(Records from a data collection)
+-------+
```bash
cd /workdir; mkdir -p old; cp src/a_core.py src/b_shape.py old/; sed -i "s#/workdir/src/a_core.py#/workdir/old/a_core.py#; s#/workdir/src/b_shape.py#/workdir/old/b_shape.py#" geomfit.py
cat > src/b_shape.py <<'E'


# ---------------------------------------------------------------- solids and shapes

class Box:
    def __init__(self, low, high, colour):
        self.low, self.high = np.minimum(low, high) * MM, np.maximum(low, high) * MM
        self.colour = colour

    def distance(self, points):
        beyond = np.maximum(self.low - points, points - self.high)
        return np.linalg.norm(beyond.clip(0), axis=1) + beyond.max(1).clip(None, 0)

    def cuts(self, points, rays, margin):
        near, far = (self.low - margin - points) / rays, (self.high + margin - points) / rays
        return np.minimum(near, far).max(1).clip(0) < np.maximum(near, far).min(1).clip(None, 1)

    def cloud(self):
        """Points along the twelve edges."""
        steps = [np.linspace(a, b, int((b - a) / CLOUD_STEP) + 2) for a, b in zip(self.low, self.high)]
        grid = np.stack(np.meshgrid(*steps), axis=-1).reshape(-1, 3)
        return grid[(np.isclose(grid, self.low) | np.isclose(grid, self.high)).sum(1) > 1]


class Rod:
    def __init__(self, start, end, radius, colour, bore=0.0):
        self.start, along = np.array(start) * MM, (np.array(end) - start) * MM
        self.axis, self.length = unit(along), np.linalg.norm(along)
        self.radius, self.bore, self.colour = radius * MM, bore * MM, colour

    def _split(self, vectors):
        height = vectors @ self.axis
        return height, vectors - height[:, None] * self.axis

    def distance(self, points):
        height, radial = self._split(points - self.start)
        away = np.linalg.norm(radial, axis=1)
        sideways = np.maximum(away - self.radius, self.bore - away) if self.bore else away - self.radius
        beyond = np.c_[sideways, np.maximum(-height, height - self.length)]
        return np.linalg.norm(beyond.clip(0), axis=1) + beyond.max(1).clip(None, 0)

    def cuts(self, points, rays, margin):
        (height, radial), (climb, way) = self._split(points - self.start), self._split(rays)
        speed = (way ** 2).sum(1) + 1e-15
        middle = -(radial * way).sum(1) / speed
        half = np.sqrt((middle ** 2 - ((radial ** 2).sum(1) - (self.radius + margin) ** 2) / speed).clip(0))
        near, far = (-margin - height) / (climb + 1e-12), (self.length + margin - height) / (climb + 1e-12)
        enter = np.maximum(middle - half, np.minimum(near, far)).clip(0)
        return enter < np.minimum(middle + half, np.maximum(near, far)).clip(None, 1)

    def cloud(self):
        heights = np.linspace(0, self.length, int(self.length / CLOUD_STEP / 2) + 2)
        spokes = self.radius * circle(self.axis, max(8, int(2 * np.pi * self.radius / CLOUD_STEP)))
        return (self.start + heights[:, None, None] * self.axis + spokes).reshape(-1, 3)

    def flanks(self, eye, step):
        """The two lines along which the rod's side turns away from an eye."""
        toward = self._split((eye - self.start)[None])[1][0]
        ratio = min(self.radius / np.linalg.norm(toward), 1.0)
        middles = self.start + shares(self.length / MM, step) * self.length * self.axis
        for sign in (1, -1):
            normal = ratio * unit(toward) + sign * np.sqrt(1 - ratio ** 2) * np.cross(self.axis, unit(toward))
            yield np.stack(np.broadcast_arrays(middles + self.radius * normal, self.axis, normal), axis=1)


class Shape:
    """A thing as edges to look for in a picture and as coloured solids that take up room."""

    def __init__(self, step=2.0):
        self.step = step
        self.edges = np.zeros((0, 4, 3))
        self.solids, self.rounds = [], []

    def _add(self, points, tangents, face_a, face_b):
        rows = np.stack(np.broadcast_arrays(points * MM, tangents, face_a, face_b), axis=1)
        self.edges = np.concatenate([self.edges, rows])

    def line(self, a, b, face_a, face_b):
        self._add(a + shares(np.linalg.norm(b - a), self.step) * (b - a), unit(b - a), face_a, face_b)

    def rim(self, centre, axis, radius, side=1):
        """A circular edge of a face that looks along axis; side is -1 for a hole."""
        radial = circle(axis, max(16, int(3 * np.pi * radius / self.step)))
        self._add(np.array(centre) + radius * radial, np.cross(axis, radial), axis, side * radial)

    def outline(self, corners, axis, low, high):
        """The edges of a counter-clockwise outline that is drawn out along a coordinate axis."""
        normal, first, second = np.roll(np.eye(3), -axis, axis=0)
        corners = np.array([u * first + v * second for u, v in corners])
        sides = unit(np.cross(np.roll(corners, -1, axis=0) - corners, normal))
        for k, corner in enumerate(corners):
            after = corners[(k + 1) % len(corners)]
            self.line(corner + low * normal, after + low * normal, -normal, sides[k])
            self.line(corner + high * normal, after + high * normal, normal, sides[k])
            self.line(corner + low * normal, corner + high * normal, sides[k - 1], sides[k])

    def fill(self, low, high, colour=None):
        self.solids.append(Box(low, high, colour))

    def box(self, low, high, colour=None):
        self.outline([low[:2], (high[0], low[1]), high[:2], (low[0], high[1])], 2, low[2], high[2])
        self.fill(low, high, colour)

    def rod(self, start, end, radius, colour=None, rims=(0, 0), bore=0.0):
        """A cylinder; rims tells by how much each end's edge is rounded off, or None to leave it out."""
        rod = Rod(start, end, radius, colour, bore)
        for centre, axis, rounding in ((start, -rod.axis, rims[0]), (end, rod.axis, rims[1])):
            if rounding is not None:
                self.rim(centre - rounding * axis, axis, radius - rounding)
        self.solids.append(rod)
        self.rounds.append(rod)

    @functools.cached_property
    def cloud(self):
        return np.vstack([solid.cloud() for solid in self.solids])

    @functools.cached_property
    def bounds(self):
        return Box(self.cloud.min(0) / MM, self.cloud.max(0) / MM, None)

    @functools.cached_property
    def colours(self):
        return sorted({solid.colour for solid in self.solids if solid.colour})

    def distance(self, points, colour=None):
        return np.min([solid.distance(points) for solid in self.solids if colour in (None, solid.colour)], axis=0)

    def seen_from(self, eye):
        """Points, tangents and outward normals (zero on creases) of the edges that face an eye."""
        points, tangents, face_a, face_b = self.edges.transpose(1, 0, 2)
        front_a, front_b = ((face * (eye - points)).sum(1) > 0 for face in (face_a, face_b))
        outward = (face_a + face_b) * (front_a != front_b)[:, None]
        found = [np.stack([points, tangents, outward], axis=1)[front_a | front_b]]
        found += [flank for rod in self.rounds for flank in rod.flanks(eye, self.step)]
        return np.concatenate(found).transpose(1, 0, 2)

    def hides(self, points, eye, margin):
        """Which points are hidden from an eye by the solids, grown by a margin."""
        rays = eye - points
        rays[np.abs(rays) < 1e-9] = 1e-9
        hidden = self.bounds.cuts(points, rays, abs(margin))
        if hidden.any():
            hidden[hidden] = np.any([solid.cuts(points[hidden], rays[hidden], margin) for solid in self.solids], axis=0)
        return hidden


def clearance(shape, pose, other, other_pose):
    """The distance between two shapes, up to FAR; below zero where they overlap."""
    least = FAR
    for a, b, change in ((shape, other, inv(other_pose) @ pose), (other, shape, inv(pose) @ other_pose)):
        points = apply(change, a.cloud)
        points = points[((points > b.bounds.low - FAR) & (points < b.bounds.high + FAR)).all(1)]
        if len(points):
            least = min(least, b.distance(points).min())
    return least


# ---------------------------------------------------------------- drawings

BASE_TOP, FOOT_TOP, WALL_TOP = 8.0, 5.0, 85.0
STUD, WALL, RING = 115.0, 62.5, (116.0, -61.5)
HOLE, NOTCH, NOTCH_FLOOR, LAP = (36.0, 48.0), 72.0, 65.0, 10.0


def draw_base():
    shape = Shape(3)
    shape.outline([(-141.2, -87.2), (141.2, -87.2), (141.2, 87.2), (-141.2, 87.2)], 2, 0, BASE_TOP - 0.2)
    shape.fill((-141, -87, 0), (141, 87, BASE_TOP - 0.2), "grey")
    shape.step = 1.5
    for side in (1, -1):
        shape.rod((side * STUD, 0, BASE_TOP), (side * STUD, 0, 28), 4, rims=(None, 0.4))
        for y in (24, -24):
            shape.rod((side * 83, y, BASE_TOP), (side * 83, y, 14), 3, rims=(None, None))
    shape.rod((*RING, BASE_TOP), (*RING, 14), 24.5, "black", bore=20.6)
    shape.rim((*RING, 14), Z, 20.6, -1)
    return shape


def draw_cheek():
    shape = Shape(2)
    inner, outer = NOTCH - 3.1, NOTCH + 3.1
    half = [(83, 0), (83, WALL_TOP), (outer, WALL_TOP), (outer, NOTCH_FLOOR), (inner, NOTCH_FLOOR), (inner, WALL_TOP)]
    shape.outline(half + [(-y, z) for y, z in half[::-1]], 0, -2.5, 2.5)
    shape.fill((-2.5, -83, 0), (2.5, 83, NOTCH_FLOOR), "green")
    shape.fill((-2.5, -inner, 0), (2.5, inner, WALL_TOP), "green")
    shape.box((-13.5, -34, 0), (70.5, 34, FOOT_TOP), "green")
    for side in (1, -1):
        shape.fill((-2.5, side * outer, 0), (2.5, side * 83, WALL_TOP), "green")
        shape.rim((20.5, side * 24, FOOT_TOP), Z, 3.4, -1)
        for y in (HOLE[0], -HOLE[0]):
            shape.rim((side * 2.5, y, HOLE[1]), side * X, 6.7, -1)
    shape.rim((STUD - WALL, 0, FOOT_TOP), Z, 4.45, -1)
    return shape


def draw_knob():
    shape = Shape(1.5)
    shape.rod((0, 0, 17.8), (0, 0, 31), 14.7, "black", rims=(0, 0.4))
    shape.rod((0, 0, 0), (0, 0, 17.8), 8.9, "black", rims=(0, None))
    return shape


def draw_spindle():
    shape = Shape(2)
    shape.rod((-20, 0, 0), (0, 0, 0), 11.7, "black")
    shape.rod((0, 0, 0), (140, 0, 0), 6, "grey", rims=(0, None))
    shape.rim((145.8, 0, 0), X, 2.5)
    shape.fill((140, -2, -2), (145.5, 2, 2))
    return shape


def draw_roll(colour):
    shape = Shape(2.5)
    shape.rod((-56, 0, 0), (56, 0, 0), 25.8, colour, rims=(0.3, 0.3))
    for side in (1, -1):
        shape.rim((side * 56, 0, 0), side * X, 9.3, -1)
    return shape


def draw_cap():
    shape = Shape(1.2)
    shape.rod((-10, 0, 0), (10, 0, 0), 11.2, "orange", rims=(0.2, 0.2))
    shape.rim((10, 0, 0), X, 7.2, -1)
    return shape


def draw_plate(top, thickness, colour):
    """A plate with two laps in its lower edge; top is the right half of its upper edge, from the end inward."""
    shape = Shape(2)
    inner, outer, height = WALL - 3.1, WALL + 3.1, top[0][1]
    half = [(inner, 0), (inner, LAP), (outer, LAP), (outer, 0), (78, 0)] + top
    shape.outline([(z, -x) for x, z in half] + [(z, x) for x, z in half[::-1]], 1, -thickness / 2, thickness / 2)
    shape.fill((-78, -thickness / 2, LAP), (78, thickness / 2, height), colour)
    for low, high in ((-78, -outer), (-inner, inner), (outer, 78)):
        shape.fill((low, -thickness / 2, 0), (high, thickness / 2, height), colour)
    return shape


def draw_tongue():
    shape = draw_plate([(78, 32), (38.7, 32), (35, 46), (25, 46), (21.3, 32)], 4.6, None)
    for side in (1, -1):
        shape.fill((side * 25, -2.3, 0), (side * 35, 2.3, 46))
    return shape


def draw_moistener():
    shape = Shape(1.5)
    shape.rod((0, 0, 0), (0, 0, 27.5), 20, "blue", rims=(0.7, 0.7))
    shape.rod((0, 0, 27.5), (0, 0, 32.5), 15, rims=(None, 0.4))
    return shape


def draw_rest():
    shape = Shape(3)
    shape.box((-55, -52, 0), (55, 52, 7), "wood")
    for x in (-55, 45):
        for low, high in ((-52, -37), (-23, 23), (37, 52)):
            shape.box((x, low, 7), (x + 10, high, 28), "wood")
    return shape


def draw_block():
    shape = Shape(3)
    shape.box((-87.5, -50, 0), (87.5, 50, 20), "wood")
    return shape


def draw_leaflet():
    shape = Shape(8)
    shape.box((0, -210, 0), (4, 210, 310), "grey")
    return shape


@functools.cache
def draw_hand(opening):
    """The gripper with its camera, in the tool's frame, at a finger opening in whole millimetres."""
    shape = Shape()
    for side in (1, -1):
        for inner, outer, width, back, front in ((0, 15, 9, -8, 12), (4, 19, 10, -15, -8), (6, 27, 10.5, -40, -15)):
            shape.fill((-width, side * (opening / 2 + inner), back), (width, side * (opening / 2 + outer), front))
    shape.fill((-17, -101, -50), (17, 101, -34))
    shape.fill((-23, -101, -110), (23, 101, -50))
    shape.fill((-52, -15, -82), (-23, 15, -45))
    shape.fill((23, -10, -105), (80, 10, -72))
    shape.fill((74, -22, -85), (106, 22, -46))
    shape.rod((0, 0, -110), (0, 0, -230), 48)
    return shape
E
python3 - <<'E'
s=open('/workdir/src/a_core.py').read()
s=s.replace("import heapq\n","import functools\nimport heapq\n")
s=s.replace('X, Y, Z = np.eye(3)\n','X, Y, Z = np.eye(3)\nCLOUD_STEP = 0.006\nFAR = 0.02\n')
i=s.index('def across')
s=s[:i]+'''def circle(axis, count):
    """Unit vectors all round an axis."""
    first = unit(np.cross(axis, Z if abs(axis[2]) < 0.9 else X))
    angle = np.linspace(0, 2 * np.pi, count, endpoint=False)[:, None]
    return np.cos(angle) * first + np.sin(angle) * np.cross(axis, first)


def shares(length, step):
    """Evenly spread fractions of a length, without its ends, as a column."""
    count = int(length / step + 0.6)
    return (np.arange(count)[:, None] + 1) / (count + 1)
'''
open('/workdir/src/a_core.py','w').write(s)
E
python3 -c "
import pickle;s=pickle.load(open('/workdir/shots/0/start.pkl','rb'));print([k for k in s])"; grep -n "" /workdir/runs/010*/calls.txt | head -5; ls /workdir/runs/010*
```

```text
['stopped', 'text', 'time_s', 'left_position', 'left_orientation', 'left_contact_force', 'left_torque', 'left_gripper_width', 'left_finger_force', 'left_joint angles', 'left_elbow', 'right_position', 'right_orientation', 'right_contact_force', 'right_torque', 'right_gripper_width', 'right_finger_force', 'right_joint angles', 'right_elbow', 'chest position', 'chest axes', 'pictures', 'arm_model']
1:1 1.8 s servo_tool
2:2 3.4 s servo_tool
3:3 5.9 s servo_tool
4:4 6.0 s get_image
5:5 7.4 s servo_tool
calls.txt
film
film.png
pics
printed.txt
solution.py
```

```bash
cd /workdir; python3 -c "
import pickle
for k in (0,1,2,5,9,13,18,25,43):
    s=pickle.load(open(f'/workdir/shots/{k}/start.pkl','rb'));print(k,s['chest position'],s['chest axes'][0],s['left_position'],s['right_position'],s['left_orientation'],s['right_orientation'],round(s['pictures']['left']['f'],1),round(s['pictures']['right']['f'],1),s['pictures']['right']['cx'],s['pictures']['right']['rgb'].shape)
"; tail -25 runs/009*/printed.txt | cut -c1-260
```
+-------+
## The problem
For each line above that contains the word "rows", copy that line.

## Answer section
        rows = np.stack(np.broadcast_arrays(points * MM, tangents, face_a, face_b), axis=1)
        self.edges = np.concatenate([self.edges, rows])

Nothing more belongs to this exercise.